De secretaris, De burgemeester,
De verplichting van de gemeenteraad om een toeslagenverordening vast te stellen vervalt met ingang van 1 januari 2015. In artikel 20, 21 en 22 Participatiewet wordt immers de toeslag in verband met het niet kunnen delen van kosten in de basisnorm voor een alleenstaande (ouder) opgenomen. Artikel 22a Participatiewet (kostendelersnorm) zorgt ervoor dat de bepalingen over verlaging wegens het kunnen delen van kosten ook overbodig zijn. Alleen artikel 27 Participatiewet (verlaging wegens lagere woonkosten) en artikel 28 Participatiewet (schoolverlaters) blijven bestaan. Met betrekking tot deze 2 artikelen kan het college beleid formuleren. De toeslagenverordening blijft gelden tot 6 maanden na de dag van inwerkingtreding (1 juli 2015) op grond van artikel 8a Participatiewet (artikel 78z lid 6 Participatiewet). Met ingang van 1 juli 2015 vervalt de Toeslagenverordening van rechtswege. De gemeenteraad is daarom niet gehouden deze verordening in te trekken per 1 juli 2015.
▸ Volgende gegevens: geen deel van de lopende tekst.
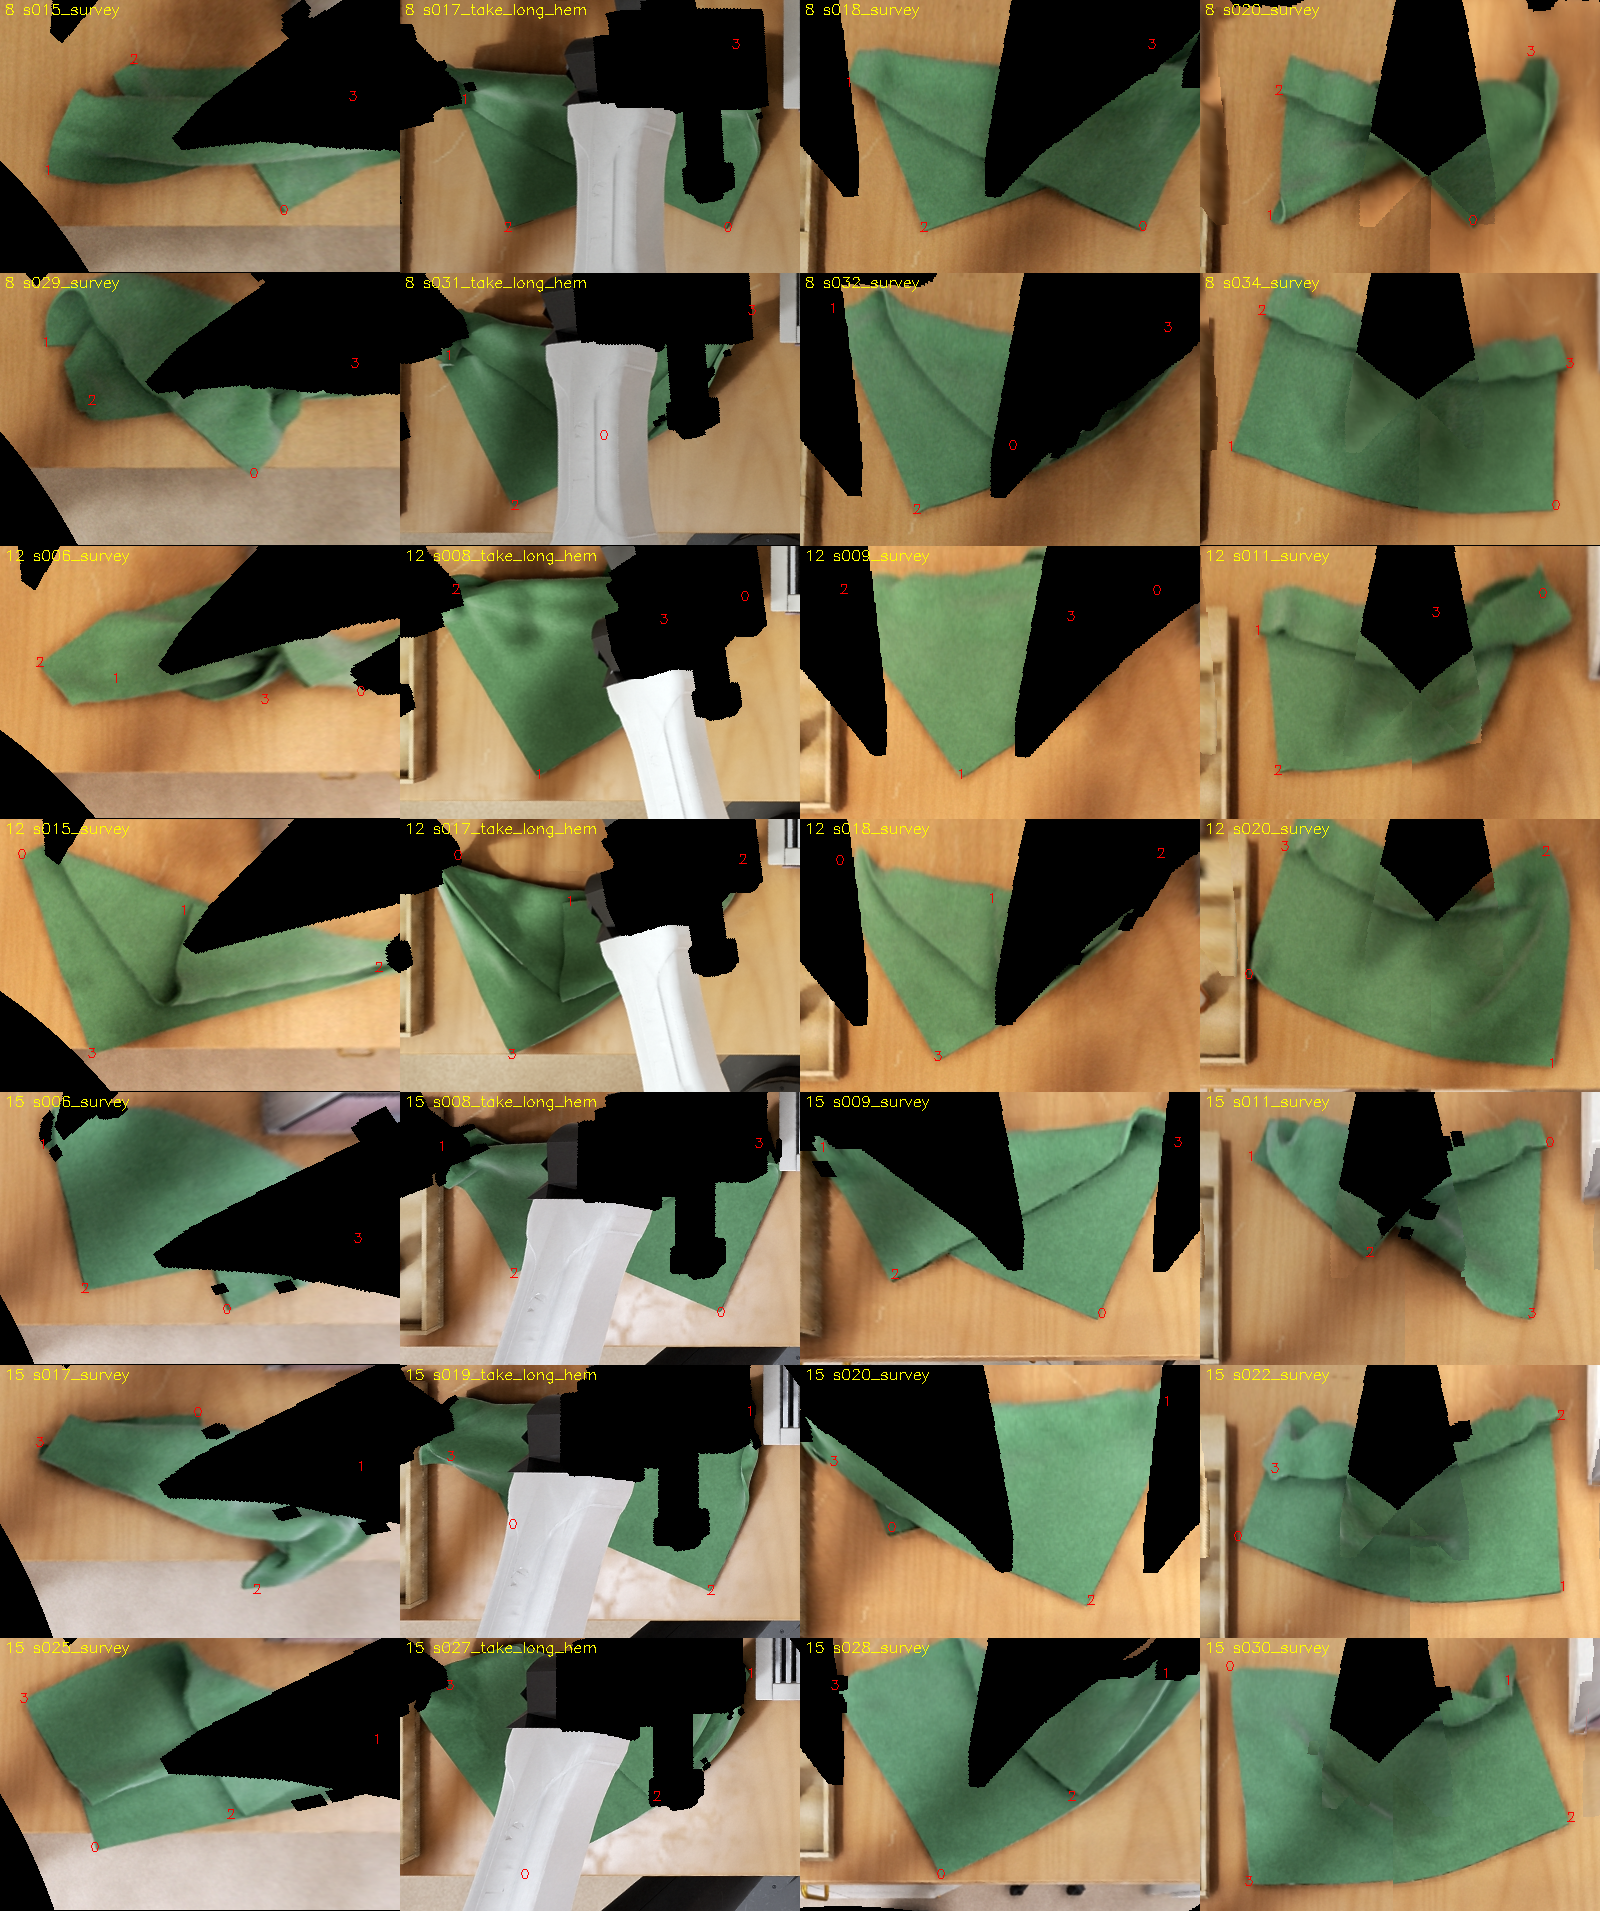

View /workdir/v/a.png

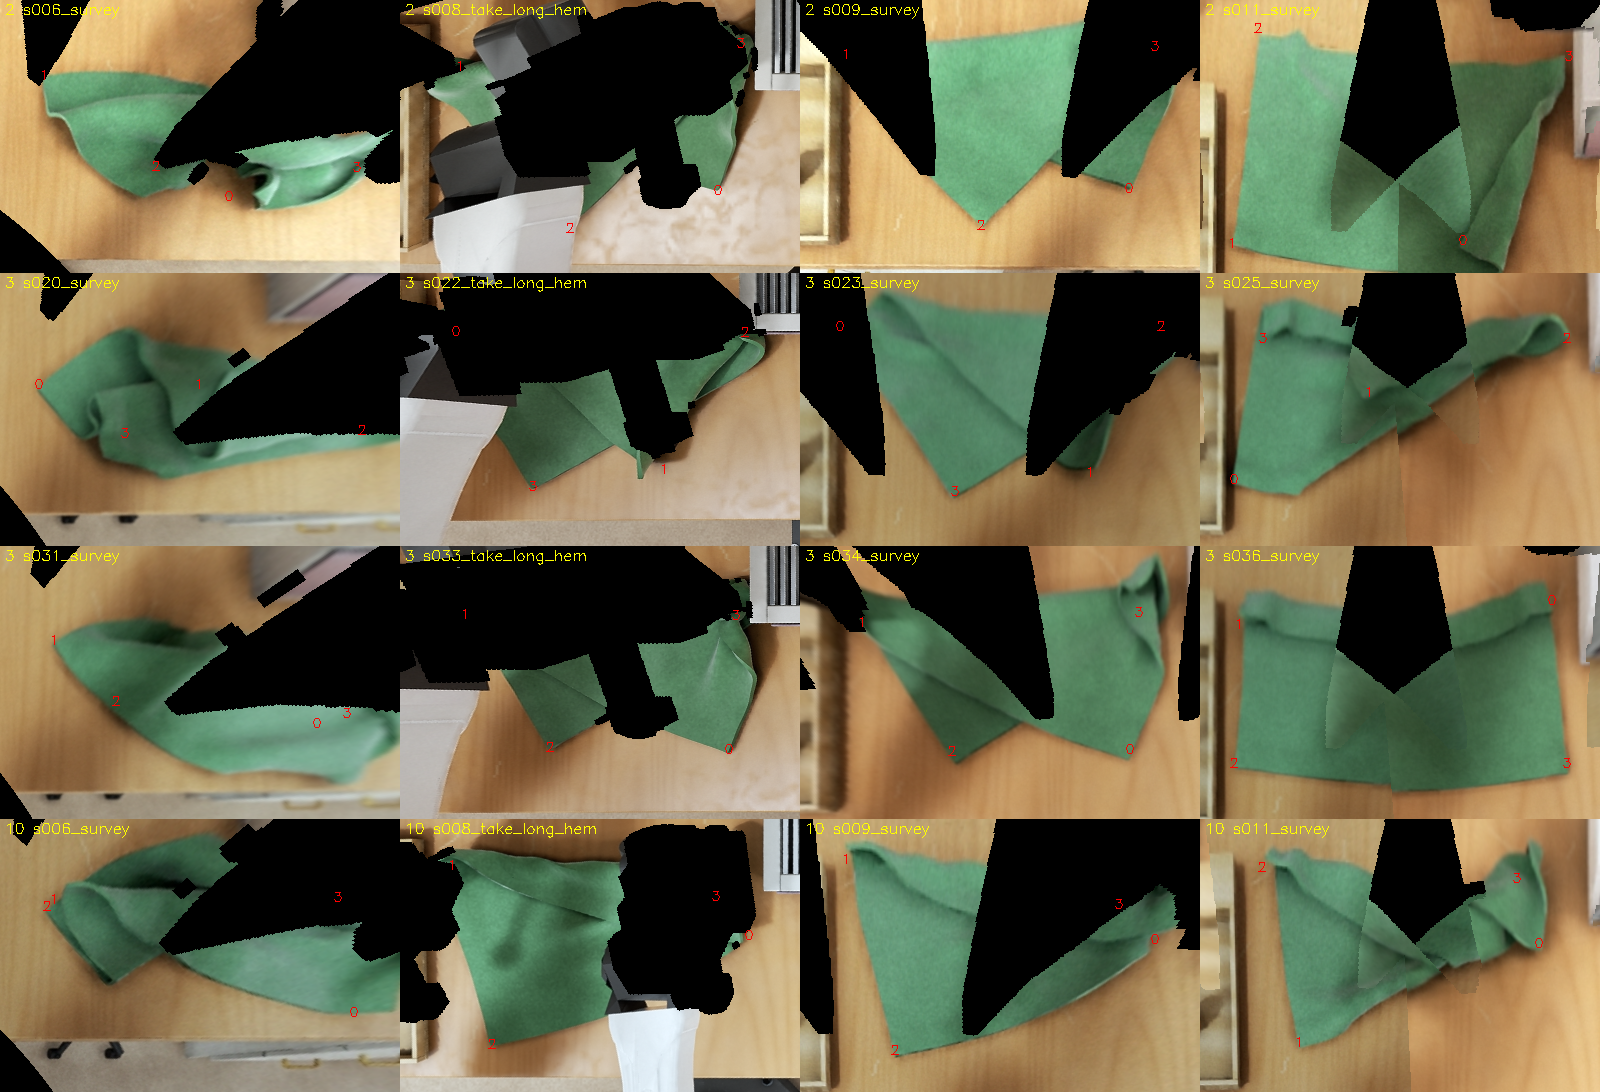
Daarnaast kan het college inkomsten uit (woning)verhuur aanmerken als inkomsten zoals bedoeld in artikel 33, vierde lid, van de Participatiewet als daarmee nog geen rekening is gehouden bij de vaststelling van de norm, bedoeld in artikel 22a, eerste tot en met derde lid van de wet. Bijvoorbeeld als er geen sprake is van commerciële verhuur.